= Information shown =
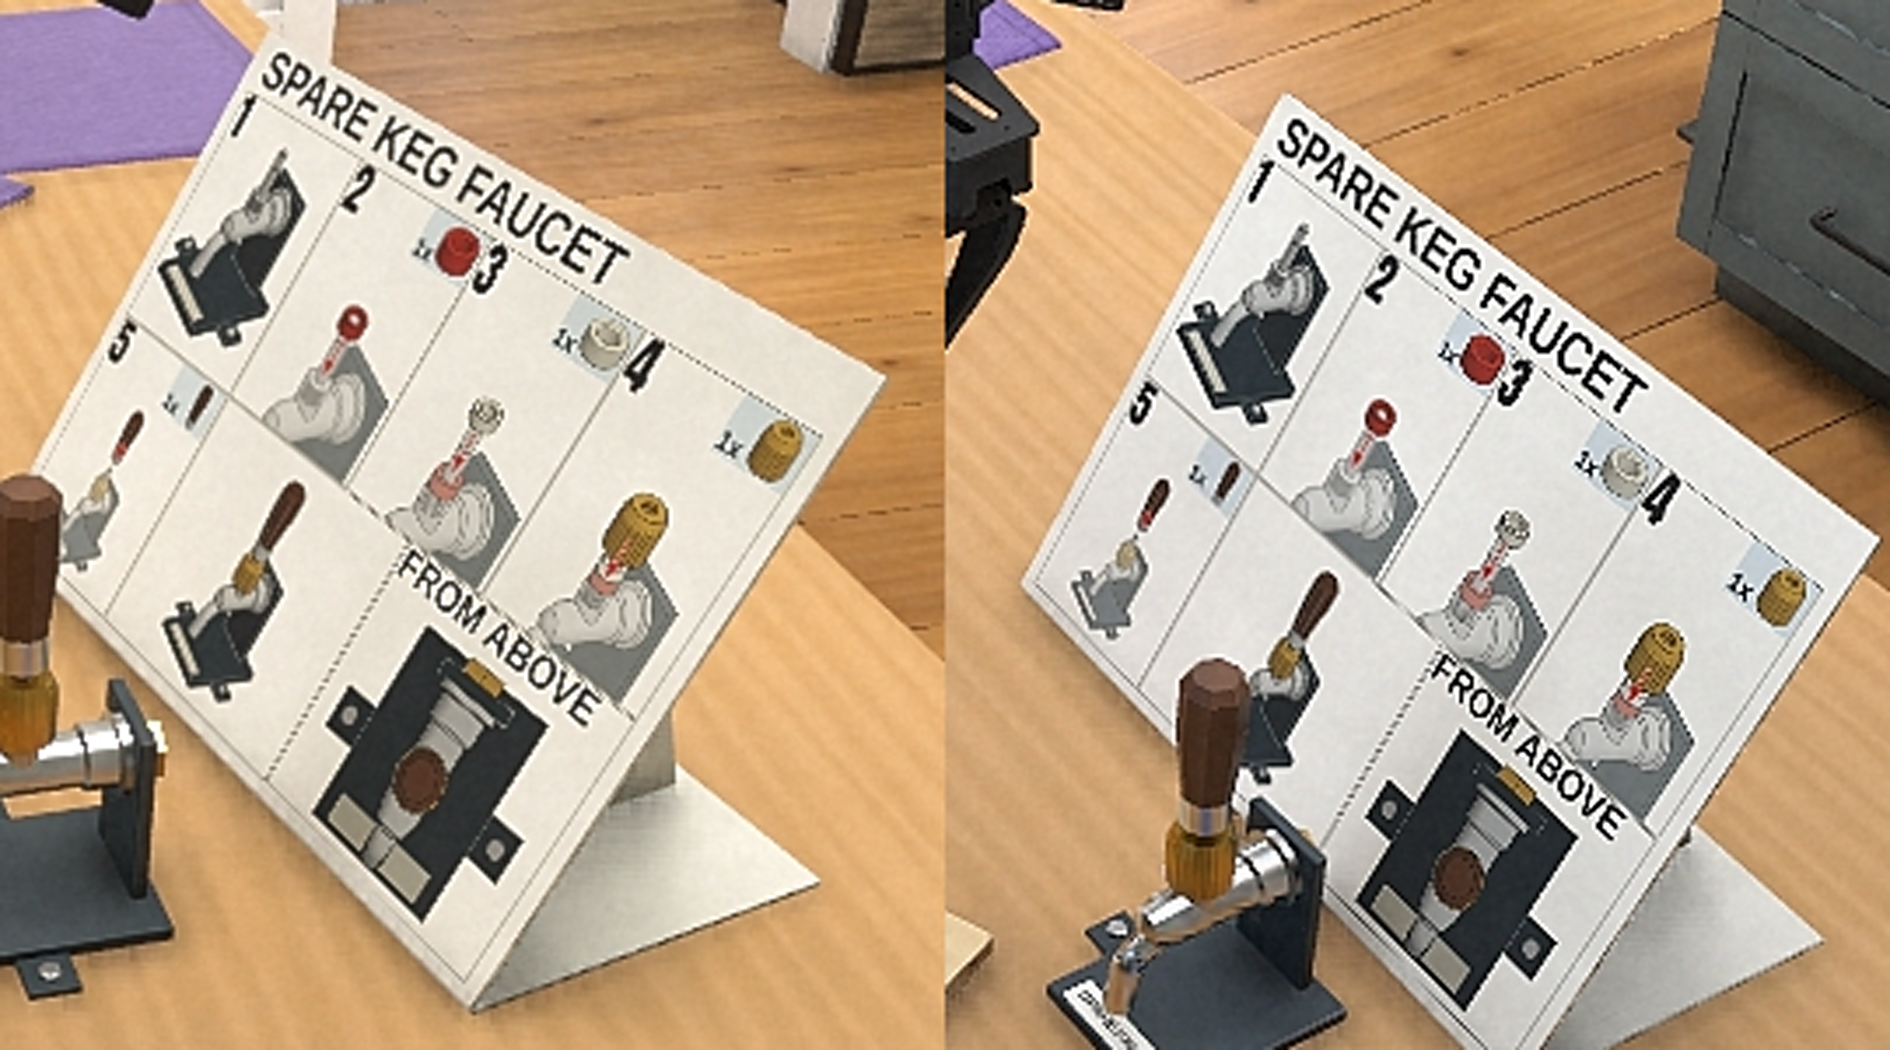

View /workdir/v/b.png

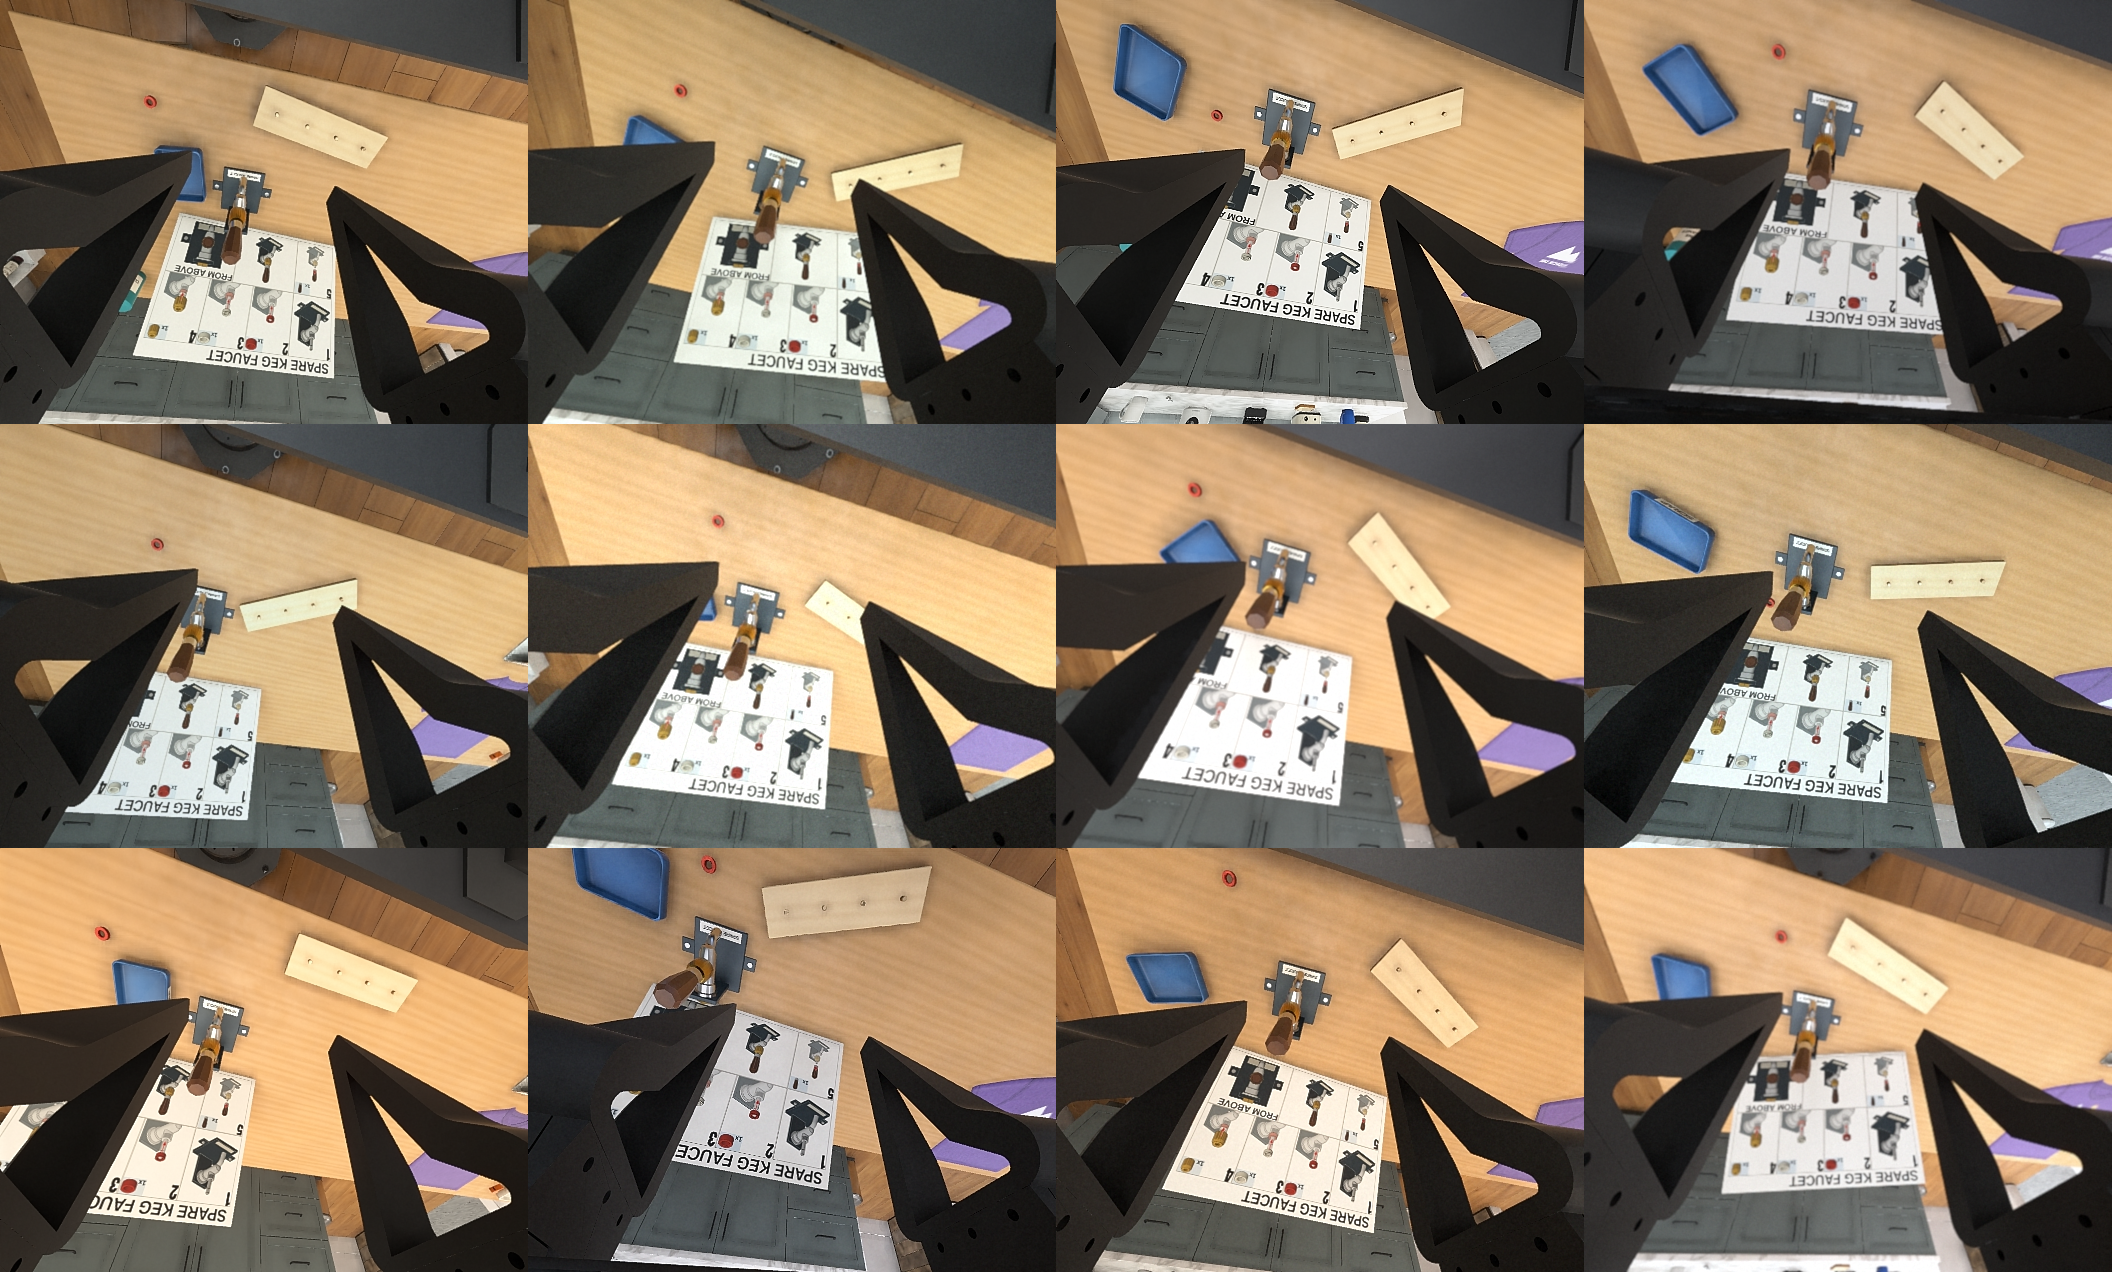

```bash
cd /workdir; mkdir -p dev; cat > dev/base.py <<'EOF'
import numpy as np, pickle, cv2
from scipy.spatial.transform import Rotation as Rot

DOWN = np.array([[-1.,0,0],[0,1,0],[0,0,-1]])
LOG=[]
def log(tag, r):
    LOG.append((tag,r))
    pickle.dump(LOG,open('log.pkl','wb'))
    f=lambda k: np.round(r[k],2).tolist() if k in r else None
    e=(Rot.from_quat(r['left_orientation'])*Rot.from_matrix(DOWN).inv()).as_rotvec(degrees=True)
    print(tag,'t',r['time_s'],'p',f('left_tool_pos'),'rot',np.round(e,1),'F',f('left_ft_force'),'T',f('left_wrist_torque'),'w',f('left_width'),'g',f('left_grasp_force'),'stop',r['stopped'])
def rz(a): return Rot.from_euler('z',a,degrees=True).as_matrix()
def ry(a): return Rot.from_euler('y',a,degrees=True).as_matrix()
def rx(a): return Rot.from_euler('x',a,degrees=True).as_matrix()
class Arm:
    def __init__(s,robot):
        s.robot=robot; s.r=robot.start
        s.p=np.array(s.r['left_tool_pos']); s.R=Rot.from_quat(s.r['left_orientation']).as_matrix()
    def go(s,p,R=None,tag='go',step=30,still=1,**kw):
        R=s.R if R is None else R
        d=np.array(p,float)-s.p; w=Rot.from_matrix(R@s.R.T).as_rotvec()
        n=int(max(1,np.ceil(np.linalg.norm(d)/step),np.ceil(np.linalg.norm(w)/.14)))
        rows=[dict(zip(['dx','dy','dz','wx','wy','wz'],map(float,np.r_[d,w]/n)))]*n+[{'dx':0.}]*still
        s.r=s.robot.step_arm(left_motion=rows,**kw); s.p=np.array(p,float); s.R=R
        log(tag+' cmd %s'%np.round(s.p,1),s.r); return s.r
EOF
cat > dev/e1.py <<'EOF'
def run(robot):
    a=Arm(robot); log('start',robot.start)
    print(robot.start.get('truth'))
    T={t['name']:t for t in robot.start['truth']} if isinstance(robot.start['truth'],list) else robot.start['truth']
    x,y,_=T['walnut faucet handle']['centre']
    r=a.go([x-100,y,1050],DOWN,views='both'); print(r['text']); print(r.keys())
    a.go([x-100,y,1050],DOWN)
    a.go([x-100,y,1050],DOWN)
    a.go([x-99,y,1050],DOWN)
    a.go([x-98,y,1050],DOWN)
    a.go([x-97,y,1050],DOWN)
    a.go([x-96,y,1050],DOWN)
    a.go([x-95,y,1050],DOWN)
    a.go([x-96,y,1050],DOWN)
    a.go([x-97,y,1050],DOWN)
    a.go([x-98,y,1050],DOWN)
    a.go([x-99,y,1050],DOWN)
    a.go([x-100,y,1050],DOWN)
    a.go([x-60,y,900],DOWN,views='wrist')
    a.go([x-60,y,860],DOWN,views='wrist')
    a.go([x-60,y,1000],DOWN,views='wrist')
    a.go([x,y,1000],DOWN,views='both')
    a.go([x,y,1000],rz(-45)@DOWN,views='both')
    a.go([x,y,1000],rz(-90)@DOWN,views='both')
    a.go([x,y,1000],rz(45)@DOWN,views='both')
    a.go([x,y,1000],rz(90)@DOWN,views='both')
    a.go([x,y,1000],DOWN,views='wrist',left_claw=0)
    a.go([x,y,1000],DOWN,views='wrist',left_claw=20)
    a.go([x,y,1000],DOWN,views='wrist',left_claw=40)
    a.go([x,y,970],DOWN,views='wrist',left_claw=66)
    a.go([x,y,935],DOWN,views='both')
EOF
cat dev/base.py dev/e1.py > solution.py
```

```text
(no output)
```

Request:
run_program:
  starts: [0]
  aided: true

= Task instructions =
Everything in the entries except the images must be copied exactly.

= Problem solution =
View /workdir/v/b.png


```bash
cd /workdir; mkdir -p dev; cat > dev/base.py <<'EOF'
import numpy as np, pickle, cv2
from scipy.spatial.transform import Rotation as Rot

DOWN = np.array([[-1.,0,0],[0,1,0],[0,0,-1]])
LOG=[]
def log(tag, r):
    LOG.append((tag,r))
    pickle.dump(LOG,open('log.pkl','wb'))
    f=lambda k: np.round(r[k],2).tolist() if k in r else None
    e=(Rot.from_quat(r['left_orientation'])*Rot.from_matrix(DOWN).inv()).as_rotvec(degrees=True)
    print(tag,'t',r['time_s'],'p',f('left_tool_pos'),'rot',np.round(e,1),'F',f('left_ft_force'),'T',f('left_wrist_torque'),'w',f('left_width'),'g',f('left_grasp_force'),'stop',r['stopped'])
def rz(a): return Rot.from_euler('z',a,degrees=True).as_matrix()
def ry(a): return Rot.from_euler('y',a,degrees=True).as_matrix()
def rx(a): return Rot.from_euler('x',a,degrees=True).as_matrix()
class Arm:
    def __init__(s,robot):
        s.robot=robot; s.r=robot.start
        s.p=np.array(s.r['left_tool_pos']); s.R=Rot.from_quat(s.r['left_orientation']).as_matrix()
    def go(s,p,R=None,tag='go',step=30,still=1,**kw):
        R=s.R if R is None else R
        d=np.array(p,float)-s.p; w=Rot.from_matrix(R@s.R.T).as_rotvec()
        n=int(max(1,np.ceil(np.linalg.norm(d)/step),np.ceil(np.linalg.norm(w)/.14)))
        rows=[dict(zip(['dx','dy','dz','wx','wy','wz'],map(float,np.r_[d,w]/n)))]*n+[{'dx':0.}]*still
        s.r=s.robot.step_arm(left_motion=rows,**kw); s.p=np.array(p,float); s.R=R
        log(tag+' cmd %s'%np.round(s.p,1),s.r); return s.r
EOF
cat > dev/e1.py <<'EOF'
def run(robot):
    a=Arm(robot); log('start',robot.start)
    print(robot.start.get('truth'))
    T={t['name']:t for t in robot.start['truth']} if isinstance(robot.start['truth'],list) else robot.start['truth']
    x,y,_=T['walnut faucet handle']['centre']
    r=a.go([x-100,y,1050],DOWN,views='both'); print(r['text']); print(r.keys())
    a.go([x-100,y,1050],DOWN)
    a.go([x-100,y,1050],DOWN)
    a.go([x-99,y,1050],DOWN)
    a.go([x-98,y,1050],DOWN)
    a.go([x-97,y,1050],DOWN)
    a.go([x-96,y,1050],DOWN)
    a.go([x-95,y,1050],DOWN)
    a.go([x-96,y,1050],DOWN)
    a.go([x-97,y,1050],DOWN)
    a.go([x-98,y,1050],DOWN)
    a.go([x-99,y,1050],DOWN)
    a.go([x-100,y,1050],DOWN)
    a.go([x-60,y,900],DOWN,views='wrist')
    a.go([x-60,y,860],DOWN,views='wrist')
    a.go([x-60,y,1000],DOWN,views='wrist')
    a.go([x,y,1000],DOWN,views='both')
    a.go([x,y,1000],rz(-45)@DOWN,views='both')
    a.go([x,y,1000],rz(-90)@DOWN,views='both')
    a.go([x,y,1000],rz(45)@DOWN,views='both')
    a.go([x,y,1000],rz(90)@DOWN,views='both')
    a.go([x,y,1000],DOWN,views='wrist',left_claw=0)
    a.go([x,y,1000],DOWN,views='wrist',left_claw=20)
    a.go([x,y,1000],DOWN,views='wrist',left_claw=40)
    a.go([x,y,970],DOWN,views='wrist',left_claw=66)
    a.go([x,y,935],DOWN,views='both')
EOF
cat dev/base.py dev/e1.py > solution.py
```

```text
(no output)
```

Request:
run_program:
  starts: [0]
  aided: true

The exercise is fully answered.